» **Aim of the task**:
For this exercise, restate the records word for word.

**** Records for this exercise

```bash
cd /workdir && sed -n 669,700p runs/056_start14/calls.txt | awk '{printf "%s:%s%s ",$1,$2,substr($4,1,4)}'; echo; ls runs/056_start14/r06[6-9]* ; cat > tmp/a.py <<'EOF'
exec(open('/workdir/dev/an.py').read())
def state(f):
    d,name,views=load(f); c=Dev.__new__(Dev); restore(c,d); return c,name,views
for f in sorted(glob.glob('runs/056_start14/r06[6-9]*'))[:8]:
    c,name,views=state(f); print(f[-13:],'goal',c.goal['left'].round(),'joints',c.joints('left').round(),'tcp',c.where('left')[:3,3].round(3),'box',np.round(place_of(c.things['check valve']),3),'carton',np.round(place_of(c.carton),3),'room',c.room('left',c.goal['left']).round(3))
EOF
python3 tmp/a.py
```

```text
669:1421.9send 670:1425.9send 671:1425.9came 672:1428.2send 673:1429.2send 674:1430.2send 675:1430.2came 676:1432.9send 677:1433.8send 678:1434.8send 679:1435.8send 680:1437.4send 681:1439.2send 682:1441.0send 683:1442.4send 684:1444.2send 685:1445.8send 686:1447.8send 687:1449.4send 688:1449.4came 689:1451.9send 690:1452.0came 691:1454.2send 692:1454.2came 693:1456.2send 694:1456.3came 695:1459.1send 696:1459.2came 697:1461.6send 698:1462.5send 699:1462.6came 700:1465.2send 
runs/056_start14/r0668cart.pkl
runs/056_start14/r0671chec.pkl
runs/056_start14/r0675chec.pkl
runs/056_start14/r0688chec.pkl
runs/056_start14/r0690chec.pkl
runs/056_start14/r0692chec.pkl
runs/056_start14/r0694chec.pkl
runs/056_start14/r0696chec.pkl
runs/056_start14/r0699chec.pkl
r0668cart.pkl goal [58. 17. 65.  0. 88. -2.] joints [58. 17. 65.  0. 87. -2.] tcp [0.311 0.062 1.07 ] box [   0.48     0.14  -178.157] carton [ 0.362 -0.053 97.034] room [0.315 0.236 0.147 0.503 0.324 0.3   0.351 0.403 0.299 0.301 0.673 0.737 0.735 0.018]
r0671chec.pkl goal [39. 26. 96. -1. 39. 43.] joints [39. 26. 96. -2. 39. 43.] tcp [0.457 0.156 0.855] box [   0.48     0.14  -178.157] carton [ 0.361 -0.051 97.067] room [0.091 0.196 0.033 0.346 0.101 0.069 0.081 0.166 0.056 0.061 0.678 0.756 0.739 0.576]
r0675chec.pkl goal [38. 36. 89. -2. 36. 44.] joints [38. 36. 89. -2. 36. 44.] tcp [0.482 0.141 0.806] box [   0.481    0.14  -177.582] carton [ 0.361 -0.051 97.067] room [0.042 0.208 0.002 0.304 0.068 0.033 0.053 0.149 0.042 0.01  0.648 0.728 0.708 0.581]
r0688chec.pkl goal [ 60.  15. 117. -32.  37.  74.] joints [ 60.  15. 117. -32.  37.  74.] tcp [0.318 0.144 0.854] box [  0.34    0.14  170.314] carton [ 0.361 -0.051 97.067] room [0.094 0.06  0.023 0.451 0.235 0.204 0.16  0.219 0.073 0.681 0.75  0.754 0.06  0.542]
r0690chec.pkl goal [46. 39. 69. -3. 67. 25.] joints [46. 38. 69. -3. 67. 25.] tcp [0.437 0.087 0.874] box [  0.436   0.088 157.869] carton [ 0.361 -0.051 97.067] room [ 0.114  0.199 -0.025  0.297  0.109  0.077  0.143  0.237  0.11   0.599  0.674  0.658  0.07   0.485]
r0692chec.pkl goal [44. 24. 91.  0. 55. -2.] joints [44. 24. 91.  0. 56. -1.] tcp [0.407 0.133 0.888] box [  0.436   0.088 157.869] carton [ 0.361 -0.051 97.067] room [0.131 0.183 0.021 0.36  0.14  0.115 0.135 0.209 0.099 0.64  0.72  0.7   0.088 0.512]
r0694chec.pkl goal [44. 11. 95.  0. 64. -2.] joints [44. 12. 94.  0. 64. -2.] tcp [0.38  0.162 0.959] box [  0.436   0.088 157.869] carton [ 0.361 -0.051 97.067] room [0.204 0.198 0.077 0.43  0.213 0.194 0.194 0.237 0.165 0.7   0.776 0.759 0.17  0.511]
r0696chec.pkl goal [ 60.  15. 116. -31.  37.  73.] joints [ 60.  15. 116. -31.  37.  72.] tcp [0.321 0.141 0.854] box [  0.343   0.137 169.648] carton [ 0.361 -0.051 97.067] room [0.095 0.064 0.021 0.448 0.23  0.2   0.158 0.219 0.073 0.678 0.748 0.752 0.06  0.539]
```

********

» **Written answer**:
```bash
cd /workdir && sed -n 669,700p runs/056_start14/calls.txt | awk '{printf "%s:%s%s ",$1,$2,substr($4,1,4)}'; echo; ls runs/056_start14/r06[6-9]* ; cat > tmp/a.py <<'EOF'
exec(open('/workdir/dev/an.py').read())
def state(f):
    d,name,views=load(f); c=Dev.__new__(Dev); restore(c,d); return c,name,views
for f in sorted(glob.glob('runs/056_start14/r06[6-9]*'))[:8]:
    c,name,views=state(f); print(f[-13:],'goal',c.goal['left'].round(),'joints',c.joints('left').round(),'tcp',c.where('left')[:3,3].round(3),'box',np.round(place_of(c.things['check valve']),3),'carton',np.round(place_of(c.carton),3),'room',c.room('left',c.goal['left']).round(3))
EOF
python3 tmp/a.py
```

```text
669:1421.9send 670:1425.9send 671:1425.9came 672:1428.2send 673:1429.2send 674:1430.2send 675:1430.2came 676:1432.9send 677:1433.8send 678:1434.8send 679:1435.8send 680:1437.4send 681:1439.2send 682:1441.0send 683:1442.4send 684:1444.2send 685:1445.8send 686:1447.8send 687:1449.4send 688:1449.4came 689:1451.9send 690:1452.0came 691:1454.2send 692:1454.2came 693:1456.2send 694:1456.3came 695:1459.1send 696:1459.2came 697:1461.6send 698:1462.5send 699:1462.6came 700:1465.2send 
runs/056_start14/r0668cart.pkl
runs/056_start14/r0671chec.pkl
runs/056_start14/r0675chec.pkl
runs/056_start14/r0688chec.pkl
runs/056_start14/r0690chec.pkl
runs/056_start14/r0692chec.pkl
runs/056_start14/r0694chec.pkl
runs/056_start14/r0696chec.pkl
runs/056_start14/r0699chec.pkl
r0668cart.pkl goal [58. 17. 65.  0. 88. -2.] joints [58. 17. 65.  0. 87. -2.] tcp [0.311 0.062 1.07 ] box [   0.48     0.14  -178.157] carton [ 0.362 -0.053 97.034] room [0.315 0.236 0.147 0.503 0.324 0.3   0.351 0.403 0.299 0.301 0.673 0.737 0.735 0.018]
r0671chec.pkl goal [39. 26. 96. -1. 39. 43.] joints [39. 26. 96. -2. 39. 43.] tcp [0.457 0.156 0.855] box [   0.48     0.14  -178.157] carton [ 0.361 -0.051 97.067] room [0.091 0.196 0.033 0.346 0.101 0.069 0.081 0.166 0.056 0.061 0.678 0.756 0.739 0.576]
r0675chec.pkl goal [38. 36. 89. -2. 36. 44.] joints [38. 36. 89. -2. 36. 44.] tcp [0.482 0.141 0.806] box [   0.481    0.14  -177.582] carton [ 0.361 -0.051 97.067] room [0.042 0.208 0.002 0.304 0.068 0.033 0.053 0.149 0.042 0.01  0.648 0.728 0.708 0.581]
r0688chec.pkl goal [ 60.  15. 117. -32.  37.  74.] joints [ 60.  15. 117. -32.  37.  74.] tcp [0.318 0.144 0.854] box [  0.34    0.14  170.314] carton [ 0.361 -0.051 97.067] room [0.094 0.06  0.023 0.451 0.235 0.204 0.16  0.219 0.073 0.681 0.75  0.754 0.06  0.542]
r0690chec.pkl goal [46. 39. 69. -3. 67. 25.] joints [46. 38. 69. -3. 67. 25.] tcp [0.437 0.087 0.874] box [  0.436   0.088 157.869] carton [ 0.361 -0.051 97.067] room [ 0.114  0.199 -0.025  0.297  0.109  0.077  0.143  0.237  0.11   0.599  0.674  0.658  0.07   0.485]
r0692chec.pkl goal [44. 24. 91.  0. 55. -2.] joints [44. 24. 91.  0. 56. -1.] tcp [0.407 0.133 0.888] box [  0.436   0.088 157.869] carton [ 0.361 -0.051 97.067] room [0.131 0.183 0.021 0.36  0.14  0.115 0.135 0.209 0.099 0.64  0.72  0.7   0.088 0.512]
r0694chec.pkl goal [44. 11. 95.  0. 64. -2.] joints [44. 12. 94.  0. 64. -2.] tcp [0.38  0.162 0.959] box [  0.436   0.088 157.869] carton [ 0.361 -0.051 97.067] room [0.204 0.198 0.077 0.43  0.213 0.194 0.194 0.237 0.165 0.7   0.776 0.759 0.17  0.511]
r0696chec.pkl goal [ 60.  15. 116. -31.  37.  73.] joints [ 60.  15. 116. -31.  37.  72.] tcp [0.321 0.141 0.854] box [  0.343   0.137 169.648] carton [ 0.361 -0.051 97.067] room [0.095 0.064 0.021 0.448 0.23  0.2   0.158 0.219 0.073 0.678 0.748 0.752 0.06  0.539]
```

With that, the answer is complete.